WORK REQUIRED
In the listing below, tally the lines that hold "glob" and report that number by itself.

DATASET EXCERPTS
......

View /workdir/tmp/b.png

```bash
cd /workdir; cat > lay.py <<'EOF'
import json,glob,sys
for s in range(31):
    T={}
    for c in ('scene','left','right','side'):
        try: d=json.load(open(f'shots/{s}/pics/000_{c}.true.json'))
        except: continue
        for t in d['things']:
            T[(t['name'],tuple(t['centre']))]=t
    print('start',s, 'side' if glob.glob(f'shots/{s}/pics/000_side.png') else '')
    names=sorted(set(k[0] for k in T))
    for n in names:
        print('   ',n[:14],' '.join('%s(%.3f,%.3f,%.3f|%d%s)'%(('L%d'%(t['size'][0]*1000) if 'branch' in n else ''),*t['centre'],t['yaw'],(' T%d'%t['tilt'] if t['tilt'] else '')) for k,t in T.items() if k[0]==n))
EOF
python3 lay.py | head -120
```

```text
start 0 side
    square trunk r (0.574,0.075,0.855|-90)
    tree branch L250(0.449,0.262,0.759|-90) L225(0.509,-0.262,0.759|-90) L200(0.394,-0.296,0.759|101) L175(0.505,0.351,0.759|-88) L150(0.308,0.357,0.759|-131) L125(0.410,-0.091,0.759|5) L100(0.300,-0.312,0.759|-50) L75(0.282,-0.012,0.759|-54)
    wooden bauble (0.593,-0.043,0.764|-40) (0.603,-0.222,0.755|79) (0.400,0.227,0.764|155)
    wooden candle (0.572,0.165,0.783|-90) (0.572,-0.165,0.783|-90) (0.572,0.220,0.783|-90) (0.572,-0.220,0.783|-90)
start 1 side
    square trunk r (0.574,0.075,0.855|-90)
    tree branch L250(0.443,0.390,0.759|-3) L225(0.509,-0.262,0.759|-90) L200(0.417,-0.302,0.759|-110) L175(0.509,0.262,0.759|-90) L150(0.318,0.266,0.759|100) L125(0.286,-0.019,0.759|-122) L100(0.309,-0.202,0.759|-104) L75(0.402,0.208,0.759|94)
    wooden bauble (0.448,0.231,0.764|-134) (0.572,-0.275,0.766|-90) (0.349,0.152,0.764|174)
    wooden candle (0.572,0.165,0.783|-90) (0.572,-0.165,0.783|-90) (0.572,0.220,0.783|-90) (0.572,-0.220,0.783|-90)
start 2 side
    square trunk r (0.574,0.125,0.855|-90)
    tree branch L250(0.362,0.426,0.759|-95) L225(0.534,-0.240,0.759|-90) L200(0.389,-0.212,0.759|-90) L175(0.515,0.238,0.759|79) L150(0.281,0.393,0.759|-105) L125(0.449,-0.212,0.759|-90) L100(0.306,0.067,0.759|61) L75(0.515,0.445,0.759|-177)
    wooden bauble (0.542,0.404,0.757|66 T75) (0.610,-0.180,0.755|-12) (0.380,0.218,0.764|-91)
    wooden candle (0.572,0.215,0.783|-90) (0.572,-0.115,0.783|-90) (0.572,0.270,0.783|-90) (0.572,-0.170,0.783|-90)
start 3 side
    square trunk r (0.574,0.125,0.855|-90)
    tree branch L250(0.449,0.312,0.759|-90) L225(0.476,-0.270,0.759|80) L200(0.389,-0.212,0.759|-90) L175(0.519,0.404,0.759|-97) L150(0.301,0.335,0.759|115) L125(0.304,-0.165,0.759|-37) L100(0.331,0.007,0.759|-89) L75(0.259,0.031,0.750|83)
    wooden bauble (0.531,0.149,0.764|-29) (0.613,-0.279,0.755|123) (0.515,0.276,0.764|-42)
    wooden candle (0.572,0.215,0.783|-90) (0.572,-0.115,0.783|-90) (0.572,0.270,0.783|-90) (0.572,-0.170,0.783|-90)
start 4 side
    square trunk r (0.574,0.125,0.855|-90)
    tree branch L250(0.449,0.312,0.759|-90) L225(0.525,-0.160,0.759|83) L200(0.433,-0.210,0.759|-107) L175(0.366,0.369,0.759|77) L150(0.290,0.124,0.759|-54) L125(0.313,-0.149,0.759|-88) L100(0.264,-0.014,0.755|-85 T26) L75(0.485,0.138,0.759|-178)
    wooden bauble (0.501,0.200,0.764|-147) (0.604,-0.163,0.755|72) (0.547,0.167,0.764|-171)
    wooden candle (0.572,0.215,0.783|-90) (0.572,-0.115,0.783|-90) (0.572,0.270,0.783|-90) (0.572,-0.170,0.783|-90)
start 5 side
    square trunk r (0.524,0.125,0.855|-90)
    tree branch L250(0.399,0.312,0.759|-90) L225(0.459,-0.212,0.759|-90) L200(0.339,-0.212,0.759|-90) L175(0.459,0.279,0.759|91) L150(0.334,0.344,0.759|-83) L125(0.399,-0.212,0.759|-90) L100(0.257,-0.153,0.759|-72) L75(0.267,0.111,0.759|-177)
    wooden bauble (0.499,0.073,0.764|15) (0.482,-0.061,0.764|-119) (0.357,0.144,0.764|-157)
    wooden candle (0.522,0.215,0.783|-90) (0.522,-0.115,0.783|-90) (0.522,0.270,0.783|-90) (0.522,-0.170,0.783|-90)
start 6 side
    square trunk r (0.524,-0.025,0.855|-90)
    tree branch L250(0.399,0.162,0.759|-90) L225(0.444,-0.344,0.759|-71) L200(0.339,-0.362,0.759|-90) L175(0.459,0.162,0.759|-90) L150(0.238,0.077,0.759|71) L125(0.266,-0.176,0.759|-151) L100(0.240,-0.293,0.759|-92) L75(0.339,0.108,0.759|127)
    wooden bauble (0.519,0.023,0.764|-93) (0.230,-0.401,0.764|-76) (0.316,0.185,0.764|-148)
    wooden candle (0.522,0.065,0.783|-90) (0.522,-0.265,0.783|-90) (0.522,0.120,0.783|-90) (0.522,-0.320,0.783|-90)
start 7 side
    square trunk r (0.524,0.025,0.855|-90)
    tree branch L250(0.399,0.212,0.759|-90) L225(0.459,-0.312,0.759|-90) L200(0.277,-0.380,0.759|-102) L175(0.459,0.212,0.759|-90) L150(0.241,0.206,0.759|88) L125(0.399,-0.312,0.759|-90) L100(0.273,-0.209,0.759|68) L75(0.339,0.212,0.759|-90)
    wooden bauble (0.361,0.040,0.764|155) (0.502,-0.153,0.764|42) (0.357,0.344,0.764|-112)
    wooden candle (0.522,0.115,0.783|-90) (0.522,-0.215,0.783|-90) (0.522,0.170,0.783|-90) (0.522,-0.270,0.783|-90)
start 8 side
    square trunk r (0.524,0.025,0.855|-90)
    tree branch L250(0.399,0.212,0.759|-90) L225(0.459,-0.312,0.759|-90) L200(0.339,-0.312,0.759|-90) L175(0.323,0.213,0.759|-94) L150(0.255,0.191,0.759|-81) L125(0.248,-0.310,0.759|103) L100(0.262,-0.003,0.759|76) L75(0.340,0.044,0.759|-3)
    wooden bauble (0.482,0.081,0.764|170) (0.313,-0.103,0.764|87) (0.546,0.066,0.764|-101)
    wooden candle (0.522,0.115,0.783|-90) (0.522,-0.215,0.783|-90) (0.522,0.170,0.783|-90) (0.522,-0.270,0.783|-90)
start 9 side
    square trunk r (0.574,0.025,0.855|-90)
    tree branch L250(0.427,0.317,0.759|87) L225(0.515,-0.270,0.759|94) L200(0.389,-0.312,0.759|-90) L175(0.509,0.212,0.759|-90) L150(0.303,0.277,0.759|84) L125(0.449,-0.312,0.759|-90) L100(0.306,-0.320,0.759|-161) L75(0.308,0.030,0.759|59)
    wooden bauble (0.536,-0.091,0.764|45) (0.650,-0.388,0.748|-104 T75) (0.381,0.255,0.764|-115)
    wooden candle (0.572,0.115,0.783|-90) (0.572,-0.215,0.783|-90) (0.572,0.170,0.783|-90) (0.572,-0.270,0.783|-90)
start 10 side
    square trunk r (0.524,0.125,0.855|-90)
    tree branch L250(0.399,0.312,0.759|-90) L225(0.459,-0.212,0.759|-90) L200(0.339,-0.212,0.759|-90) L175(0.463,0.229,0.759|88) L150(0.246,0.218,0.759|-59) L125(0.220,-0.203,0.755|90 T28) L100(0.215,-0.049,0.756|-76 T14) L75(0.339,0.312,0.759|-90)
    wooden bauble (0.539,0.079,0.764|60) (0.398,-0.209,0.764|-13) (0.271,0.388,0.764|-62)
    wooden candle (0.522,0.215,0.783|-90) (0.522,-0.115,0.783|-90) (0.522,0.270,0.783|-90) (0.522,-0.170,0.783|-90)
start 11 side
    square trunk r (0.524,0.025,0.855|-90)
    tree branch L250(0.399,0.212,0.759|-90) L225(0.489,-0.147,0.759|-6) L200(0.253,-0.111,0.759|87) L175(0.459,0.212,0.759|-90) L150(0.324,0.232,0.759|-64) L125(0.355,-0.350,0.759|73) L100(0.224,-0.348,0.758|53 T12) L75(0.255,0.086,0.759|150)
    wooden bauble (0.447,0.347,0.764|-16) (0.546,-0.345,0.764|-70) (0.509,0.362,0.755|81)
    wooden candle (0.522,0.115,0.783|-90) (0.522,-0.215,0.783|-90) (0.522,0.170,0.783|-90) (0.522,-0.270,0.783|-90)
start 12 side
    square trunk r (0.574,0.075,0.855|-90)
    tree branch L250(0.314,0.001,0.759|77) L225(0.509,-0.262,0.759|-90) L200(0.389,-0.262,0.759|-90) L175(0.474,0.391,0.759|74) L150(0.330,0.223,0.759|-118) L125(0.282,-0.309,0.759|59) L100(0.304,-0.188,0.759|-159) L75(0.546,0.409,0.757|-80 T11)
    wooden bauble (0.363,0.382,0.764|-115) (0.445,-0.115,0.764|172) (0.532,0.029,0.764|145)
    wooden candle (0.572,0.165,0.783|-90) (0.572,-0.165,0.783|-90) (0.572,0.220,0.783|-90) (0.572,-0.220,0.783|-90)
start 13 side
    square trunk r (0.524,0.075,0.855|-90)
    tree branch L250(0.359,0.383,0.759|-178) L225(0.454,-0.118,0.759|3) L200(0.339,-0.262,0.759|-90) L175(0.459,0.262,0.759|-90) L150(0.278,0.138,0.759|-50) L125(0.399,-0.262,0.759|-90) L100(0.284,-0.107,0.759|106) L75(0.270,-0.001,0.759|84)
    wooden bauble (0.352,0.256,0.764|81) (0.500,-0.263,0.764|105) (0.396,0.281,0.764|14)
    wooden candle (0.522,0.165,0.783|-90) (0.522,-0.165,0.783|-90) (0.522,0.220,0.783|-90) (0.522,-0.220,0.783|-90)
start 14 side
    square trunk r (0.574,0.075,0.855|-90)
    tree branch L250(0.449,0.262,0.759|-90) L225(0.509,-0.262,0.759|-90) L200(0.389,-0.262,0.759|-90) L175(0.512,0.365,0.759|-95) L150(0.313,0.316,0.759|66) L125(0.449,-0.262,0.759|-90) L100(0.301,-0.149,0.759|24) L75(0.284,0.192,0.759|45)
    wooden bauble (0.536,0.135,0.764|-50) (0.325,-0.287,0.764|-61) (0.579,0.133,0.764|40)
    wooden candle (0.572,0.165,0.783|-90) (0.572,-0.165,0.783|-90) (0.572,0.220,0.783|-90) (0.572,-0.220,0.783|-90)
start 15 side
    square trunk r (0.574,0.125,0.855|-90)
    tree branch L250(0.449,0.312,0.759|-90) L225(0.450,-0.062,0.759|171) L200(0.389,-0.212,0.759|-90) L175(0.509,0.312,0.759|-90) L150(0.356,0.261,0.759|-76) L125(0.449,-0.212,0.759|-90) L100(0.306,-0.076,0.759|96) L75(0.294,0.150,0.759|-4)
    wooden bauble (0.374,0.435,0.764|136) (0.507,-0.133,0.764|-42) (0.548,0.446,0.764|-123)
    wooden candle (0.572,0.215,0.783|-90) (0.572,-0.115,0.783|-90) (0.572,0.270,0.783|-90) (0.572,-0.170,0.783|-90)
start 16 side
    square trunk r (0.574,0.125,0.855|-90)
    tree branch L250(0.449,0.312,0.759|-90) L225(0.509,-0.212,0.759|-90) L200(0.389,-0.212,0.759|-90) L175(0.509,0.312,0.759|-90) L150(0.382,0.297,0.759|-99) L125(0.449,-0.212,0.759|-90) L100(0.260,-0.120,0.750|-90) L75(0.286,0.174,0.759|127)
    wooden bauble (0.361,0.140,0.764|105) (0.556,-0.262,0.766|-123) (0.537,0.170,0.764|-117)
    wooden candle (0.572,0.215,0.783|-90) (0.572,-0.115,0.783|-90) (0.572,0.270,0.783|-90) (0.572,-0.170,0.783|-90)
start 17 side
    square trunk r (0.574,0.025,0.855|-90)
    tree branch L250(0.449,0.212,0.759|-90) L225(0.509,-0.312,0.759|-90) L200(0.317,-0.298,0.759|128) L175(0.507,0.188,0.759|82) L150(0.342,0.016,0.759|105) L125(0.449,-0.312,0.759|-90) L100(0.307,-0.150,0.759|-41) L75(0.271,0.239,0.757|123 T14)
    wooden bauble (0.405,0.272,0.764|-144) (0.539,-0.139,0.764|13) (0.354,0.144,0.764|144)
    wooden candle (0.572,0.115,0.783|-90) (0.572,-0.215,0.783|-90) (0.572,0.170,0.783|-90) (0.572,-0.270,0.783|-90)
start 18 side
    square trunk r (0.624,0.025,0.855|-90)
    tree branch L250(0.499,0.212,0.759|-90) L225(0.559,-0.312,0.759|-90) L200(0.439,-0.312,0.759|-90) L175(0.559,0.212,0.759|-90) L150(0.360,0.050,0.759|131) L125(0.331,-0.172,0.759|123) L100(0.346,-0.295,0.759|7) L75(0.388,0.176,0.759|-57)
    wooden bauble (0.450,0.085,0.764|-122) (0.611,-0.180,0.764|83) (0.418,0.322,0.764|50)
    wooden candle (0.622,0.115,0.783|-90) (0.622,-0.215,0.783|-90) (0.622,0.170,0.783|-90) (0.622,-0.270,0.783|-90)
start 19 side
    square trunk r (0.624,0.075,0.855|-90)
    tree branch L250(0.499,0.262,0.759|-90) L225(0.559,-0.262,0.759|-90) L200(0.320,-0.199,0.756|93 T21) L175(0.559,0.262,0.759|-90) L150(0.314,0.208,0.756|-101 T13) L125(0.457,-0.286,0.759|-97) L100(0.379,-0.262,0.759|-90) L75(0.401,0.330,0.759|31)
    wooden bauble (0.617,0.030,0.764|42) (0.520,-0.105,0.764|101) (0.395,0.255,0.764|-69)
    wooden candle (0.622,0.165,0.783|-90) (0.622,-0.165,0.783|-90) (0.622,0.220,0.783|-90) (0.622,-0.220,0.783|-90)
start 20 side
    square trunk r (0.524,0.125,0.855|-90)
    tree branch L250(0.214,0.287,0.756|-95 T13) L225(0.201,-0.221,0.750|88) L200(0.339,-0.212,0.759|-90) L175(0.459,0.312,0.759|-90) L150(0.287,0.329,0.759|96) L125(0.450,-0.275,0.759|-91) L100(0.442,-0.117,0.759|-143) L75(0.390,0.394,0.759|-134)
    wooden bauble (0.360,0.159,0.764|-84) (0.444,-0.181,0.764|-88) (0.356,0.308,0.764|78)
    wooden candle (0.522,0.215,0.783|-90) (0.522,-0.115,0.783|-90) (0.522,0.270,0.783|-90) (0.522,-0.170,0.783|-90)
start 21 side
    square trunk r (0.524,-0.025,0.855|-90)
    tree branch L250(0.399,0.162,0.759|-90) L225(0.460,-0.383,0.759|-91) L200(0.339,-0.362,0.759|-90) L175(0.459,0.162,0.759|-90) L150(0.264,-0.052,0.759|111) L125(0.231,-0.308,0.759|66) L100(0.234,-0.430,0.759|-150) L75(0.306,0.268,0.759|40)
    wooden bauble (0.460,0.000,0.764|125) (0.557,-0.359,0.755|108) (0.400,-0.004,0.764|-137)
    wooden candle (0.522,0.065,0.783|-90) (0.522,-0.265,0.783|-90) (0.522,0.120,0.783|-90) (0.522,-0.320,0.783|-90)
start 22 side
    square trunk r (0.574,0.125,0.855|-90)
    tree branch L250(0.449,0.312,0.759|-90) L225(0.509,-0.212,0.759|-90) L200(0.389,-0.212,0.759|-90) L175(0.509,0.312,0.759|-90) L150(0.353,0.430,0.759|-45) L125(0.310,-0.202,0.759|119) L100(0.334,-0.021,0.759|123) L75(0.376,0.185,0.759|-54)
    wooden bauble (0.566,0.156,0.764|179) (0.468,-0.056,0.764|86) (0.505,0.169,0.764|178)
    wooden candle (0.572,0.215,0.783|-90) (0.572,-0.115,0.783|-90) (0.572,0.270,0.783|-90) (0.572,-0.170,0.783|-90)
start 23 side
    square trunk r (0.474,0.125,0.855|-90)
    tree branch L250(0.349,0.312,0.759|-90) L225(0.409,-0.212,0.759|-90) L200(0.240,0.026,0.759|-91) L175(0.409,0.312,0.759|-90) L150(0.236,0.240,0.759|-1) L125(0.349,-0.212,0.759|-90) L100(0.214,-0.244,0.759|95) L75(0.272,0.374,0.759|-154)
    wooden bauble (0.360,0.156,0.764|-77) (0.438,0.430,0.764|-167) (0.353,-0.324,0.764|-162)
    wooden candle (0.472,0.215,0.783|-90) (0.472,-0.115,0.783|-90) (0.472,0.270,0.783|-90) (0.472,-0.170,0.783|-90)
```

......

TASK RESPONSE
2